Sever's Disease is a serious type of 'growing pain' rooted in the fact that the rate of growth of a child's heel bones is slower than that of the ligaments of the leg. The heel bone is one of the
first bones in the human body to reach full size, and it is prone to injury because it is not flexible or elastic. As a child goes through growth spurts of the heel bone, the Achilles tendon, which
connects the calf muscle to the heel, may be struggling to play catch-up, due to its slower rate of growth. In this scenario, the tendon and leg muscles can become strained, tight and over-stretched.
As the child walks, runs or plays, repetitive pressure is placed on the tendon, and the tension can cause damage to the growing heel bone, resulting in pain and inflammation.
During the growth spurt of early puberty, the bones often grow faster than the leg muscles and tendons. This can cause the muscles to become very tight and overstretched, the heel becomes less
flexible and this build-up of pressure can result in redness, swelling, tenderness and pain at the heel.
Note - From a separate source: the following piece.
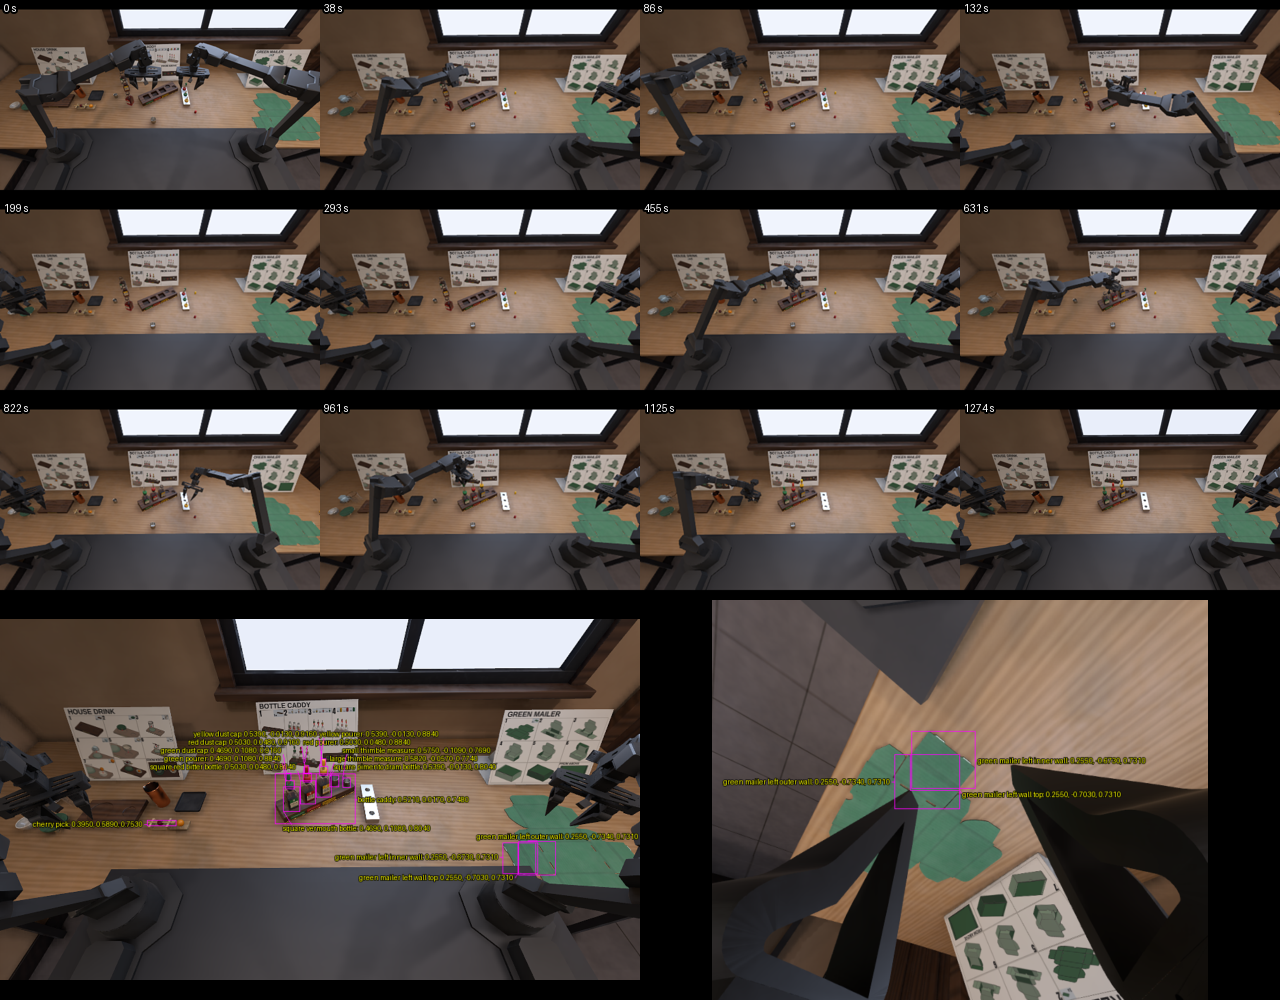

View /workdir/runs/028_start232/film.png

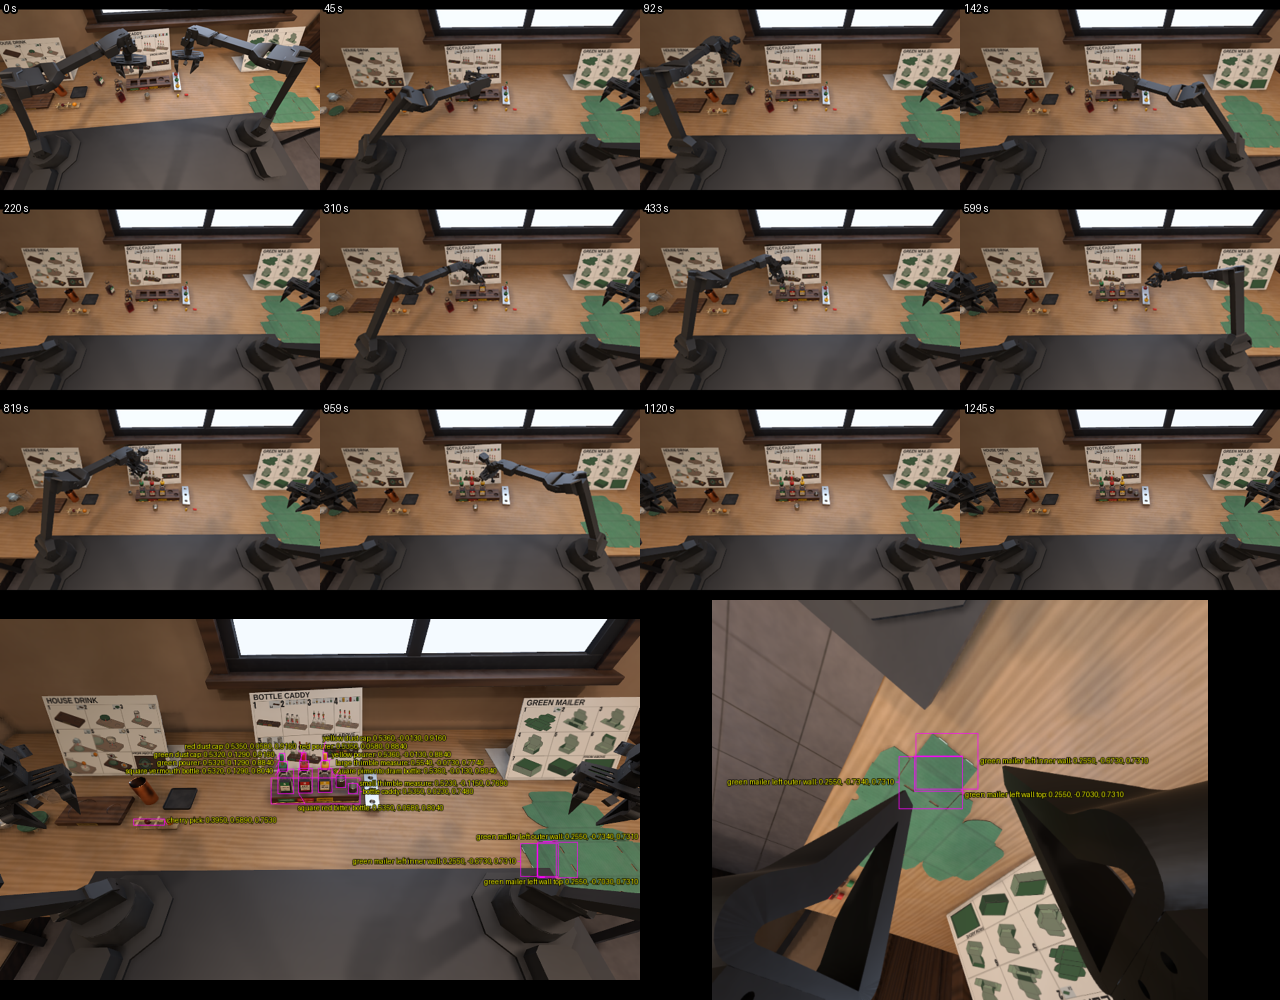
The symptoms include pain, tenderness, swelling or redness in the heel, and they might have difficulty walking or putting pressure on the heel. If you notice that your child suddenly starts walking
around on their toes because their heels hurt, that?s a dead giveaway. Kids who play sports might also complain of foot pain after a game or practice. As they grow, the muscles and tendons will catch
up and eventually the pressure will subside along with the pain. But in the meantime, it can become very uncomfortable.
A doctor can usually tell that a child has Sever's disease based on the symptoms reported. To confirm the diagnosis, the doctor will probably examine the heels and ask about the child's activity
level and participation in sports. The doctor might also use the squeeze test, squeezing the back part of the heel from both sides at the same time to see if doing so causes pain. The doctor might
also ask the child to stand on tiptoes to see if that position causes pain. Although imaging tests such as X-rays generally are not that helpful in diagnosing Sever's disease, some doctors order them
to rule out other problems, such as fractures. Sever's disease cannot be seen on an X-ray.
Non Surgical Treatment
In mild cases, elevating the heel through heel lifts in the shoes and decreasing activity level may be enough to control the pain. In more severe cases, orthotic therapy to help control the motion of
the heel, as well as icing, elevating, and aspirin therapy may be required to alleviate the symptoms. In those children who do not respond to either therapy mentioned above, it is sometimes necessary
to place the child in a below-knee cast for a period of 4-6 weeks. It is important for both the child and parents to understand that the pain and swelling associated with this disorder should resolve
once the growth plate has fused to the primary bone in the heel.
Stretching exercises can help. It is important that your child performs exercises to stretch the hamstring and calf muscles, and the tendons on the back of the leg. The child should do these
stretches 2 or 3 times a day. Each stretch should be held for about 20 seconds. Both legs should be stretched, even if the pain is only in 1 heel. Your child also needs to do exercises to strengthen
the muscles on the front of the shin. To do this, your child should sit on the floor, keeping his or her hurt leg straight. One end of a bungee cord or piece of rubber tubing is hooked around a table
leg. The other end is hitched around the child's toes. The child then scoots back just far enough to stretch the cord. Next, the child slowly bends the foot toward his or her body. When the child
cannot bend the foot any closer, he or she slowly points the foot in the opposite direction (toward the table). This exercise (15 repetitions of "foot curling") should be done about 3 times. The
child should do this exercise routine a few times daily.